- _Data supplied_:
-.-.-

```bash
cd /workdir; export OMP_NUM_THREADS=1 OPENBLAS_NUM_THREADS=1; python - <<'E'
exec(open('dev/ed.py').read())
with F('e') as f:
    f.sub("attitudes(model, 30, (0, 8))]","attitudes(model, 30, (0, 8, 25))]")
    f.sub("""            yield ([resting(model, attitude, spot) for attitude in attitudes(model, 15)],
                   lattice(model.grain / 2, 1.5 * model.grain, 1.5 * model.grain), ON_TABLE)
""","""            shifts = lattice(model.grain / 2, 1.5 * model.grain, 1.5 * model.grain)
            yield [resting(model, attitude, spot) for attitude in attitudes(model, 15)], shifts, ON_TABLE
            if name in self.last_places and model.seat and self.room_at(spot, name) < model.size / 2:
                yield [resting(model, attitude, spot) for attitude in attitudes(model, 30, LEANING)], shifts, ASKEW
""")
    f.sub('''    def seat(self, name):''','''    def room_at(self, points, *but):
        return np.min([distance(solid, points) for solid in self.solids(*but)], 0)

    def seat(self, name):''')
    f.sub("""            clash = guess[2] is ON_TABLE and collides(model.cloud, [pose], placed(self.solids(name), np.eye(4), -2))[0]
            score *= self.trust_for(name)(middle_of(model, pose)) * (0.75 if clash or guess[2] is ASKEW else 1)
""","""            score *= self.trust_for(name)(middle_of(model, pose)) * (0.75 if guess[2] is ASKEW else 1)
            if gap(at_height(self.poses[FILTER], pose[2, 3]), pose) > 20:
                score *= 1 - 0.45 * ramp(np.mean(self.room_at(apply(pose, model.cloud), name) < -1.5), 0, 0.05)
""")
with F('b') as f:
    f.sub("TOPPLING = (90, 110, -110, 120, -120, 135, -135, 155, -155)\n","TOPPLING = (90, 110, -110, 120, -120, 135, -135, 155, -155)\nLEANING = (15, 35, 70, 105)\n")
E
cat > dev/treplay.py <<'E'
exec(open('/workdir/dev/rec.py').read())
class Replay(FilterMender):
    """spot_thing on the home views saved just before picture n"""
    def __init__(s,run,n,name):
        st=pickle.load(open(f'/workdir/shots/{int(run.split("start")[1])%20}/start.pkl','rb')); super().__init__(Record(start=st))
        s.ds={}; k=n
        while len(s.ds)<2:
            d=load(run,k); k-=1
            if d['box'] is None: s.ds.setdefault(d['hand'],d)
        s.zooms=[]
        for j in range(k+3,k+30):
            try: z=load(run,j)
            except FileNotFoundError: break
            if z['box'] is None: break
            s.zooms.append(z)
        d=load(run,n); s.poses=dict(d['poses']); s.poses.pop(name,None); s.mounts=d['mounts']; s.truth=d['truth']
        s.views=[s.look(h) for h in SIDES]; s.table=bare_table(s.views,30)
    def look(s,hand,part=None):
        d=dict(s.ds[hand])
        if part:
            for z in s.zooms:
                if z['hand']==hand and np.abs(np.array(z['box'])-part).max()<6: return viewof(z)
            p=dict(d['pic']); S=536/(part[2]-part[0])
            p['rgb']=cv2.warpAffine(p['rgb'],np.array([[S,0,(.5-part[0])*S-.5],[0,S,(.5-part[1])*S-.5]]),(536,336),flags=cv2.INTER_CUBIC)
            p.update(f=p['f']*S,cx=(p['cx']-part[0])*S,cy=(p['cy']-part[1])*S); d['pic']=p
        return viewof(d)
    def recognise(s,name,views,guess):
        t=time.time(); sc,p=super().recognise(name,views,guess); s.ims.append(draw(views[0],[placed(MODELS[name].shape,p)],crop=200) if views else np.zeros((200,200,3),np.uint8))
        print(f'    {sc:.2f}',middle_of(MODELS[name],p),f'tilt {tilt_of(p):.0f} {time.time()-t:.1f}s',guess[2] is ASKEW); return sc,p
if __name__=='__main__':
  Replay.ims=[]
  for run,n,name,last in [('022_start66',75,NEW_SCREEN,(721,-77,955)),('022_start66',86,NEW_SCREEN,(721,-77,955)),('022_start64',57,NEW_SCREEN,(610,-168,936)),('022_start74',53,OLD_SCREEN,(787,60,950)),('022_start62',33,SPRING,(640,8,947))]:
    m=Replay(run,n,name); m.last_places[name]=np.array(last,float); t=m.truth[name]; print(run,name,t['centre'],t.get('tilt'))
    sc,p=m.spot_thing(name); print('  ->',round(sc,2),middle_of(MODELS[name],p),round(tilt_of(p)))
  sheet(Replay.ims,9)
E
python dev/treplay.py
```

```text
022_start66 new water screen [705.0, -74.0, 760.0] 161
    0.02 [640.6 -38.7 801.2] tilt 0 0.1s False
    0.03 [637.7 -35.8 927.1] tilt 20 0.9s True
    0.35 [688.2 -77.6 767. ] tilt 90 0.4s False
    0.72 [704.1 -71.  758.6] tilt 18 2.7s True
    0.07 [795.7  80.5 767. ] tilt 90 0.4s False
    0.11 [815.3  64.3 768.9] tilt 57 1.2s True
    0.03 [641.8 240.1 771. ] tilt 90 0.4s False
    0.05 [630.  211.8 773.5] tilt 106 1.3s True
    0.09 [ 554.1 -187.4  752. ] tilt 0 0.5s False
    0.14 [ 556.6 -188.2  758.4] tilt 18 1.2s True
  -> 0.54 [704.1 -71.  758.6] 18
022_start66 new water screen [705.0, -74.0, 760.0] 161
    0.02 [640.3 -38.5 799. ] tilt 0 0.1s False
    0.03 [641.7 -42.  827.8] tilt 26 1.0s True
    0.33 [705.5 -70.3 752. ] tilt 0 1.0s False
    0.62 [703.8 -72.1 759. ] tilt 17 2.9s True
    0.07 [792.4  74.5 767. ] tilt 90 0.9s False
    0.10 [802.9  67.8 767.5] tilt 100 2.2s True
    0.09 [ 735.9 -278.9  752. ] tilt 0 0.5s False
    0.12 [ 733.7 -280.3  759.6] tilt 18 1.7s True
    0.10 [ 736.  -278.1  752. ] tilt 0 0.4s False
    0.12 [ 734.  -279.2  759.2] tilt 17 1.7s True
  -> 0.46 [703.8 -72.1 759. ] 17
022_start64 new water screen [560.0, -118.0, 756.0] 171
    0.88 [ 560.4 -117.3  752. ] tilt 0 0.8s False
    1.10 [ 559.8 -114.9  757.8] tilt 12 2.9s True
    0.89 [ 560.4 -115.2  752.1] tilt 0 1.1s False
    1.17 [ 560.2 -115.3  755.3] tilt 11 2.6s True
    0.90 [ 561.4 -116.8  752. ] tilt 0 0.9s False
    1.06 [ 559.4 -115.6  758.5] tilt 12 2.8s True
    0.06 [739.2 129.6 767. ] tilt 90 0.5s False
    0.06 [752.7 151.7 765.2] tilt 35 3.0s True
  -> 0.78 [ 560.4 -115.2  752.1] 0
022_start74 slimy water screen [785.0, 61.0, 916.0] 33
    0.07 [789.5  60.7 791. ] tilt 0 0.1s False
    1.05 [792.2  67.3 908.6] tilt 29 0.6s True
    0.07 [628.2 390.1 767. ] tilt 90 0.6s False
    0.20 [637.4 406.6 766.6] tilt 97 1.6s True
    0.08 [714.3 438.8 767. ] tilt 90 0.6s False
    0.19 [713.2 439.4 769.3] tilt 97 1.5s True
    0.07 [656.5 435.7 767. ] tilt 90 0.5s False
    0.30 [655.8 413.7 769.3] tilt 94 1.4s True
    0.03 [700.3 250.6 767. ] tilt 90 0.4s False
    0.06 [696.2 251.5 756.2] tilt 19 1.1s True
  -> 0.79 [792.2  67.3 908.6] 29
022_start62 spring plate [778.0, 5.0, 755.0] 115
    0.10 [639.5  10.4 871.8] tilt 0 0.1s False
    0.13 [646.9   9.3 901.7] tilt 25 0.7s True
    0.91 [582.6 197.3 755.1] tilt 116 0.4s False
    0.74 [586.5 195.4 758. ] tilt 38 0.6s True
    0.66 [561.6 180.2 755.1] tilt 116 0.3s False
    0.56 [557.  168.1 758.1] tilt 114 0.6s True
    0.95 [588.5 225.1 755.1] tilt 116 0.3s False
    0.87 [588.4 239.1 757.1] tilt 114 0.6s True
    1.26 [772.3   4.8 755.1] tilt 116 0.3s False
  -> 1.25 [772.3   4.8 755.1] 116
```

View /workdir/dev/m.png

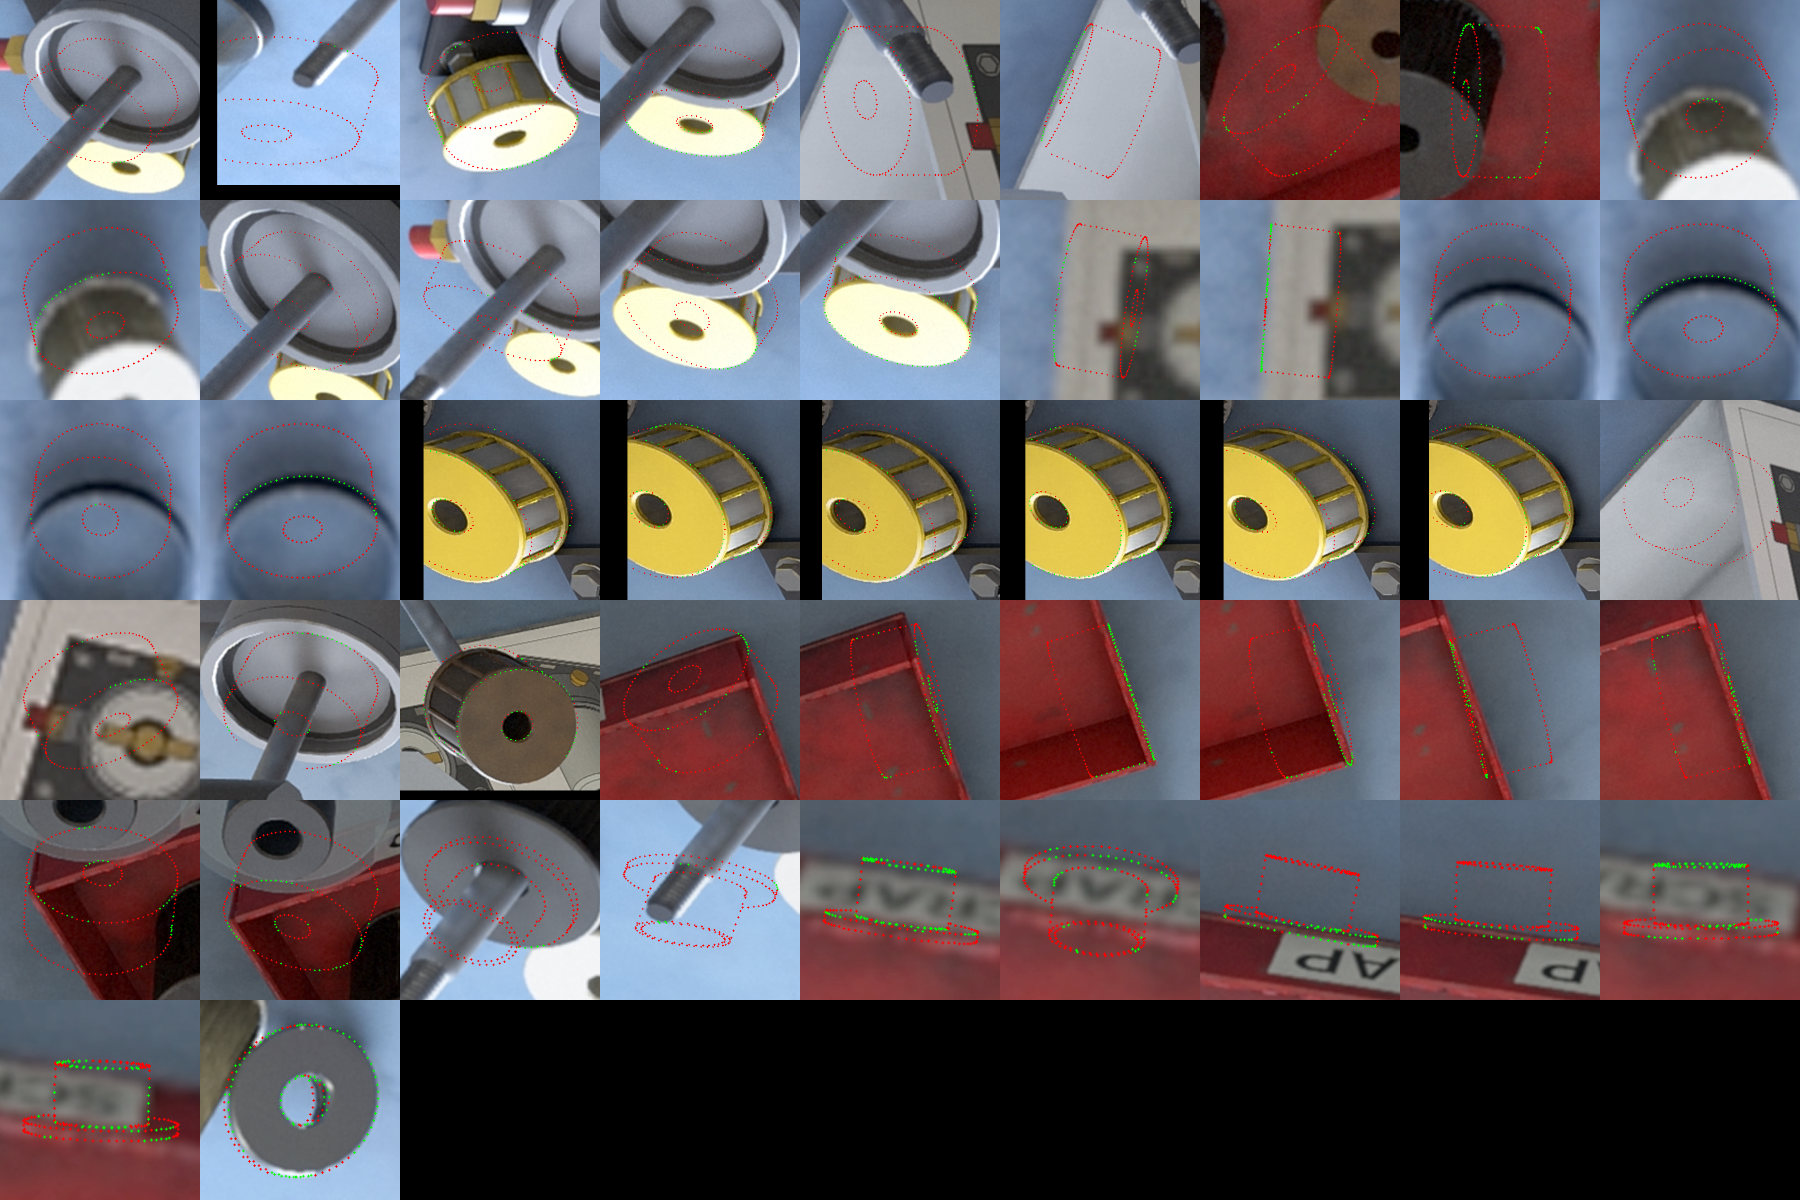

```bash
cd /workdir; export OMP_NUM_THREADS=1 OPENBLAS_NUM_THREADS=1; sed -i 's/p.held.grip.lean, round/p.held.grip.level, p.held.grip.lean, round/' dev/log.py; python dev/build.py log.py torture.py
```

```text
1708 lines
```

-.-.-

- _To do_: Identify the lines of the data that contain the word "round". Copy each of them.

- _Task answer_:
    sc,p=m.spot_thing(name); print('  ->',round(sc,2),middle_of(MODELS[name],p),round(tilt_of(p)))
cd /workdir; export OMP_NUM_THREADS=1 OPENBLAS_NUM_THREADS=1; sed -i 's/p.held.grip.lean, round/p.held.grip.level, p.held.grip.lean, round/' dev/log.py; python dev/build.py log.py torture.py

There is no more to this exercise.